Friday, July 31, 2020

Extraordinary heat

While the world frets (rightly) about COVID-19, terrible temperature records are being set:
Record high temperatures have been plaguing the Middle East, the mercury soaring to extreme levels during a blistering and unforgiving heat wave. Baghdad surged to its highest temperature ever recorded Tuesday.

Tuesday’s preliminary high of 125.2 degrees (51.8 Celsius) in Iraq’s capital city shatters its previous record of 123.8 degrees set on July 30, 2015, for any day of the year.

On Wednesday, Baghdad followed up with a temperature of 124 degrees, its second-highest temperature on record. On Monday, it had reached 123 degrees.

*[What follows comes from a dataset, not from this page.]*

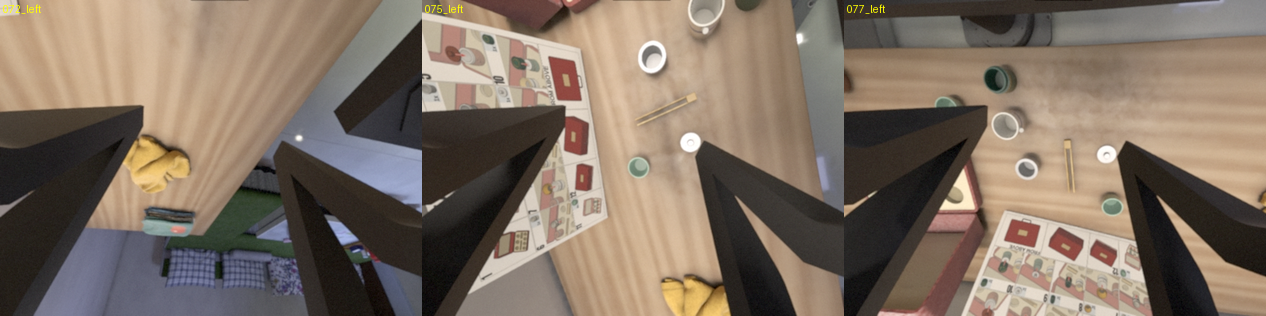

The crippling heat forced many residents indoors, and street sellers had to seek whatever shade they could find. With the state electricity grid failing, many households were relying on generators to power fridges, fans or air-conditioning units, the machines adding a guttural hum to the city’s already-noisy streets.
Yes: the failure of a power supply in heat like that is surely an invitation to death.

2 comments:

GMB said...

Its at least possible that a wind that is higher in CO2 passing over a bone dry area could have some sort of effect. But its more likely to be for other reasons. In all areas where the wind is not dry any warming effect is already pre-empted by water vapour. So promise yourself that you will support the greening of the desert and let your heart not be troubled for the planet taken in its entirety.

GMB said...

Just shows that you need to green the deserts everywhere so you have that built in air conditioner. Its possible that the suns energy could pick up next century for unknown reasons and if the deserts aren't greened, and therefore air-conditioned, that could lead to genocidal consequences. We saw what happened last December right here in Australia when a dry wind gets to pick up heat across a huge expanse of dry land. And thats what the Middle East is copping now. It doesn't need to be that way. Deserts and dry land are dangerous for all of us.

In the tropical zones EXTRA evaporation does tend to lead to an accumulation of joules since these are places where a pocket of saturated air doesn't necessarily rise straight up. This is not manifested by heat records but by the tropical zone expanding. But in the former deserts, in the rehabilitated desert the new evaporation is definitely a refrigerant during the day time. Because in typically dry air new evaporation will head straight up. No more dry land means essentially no more heat waves.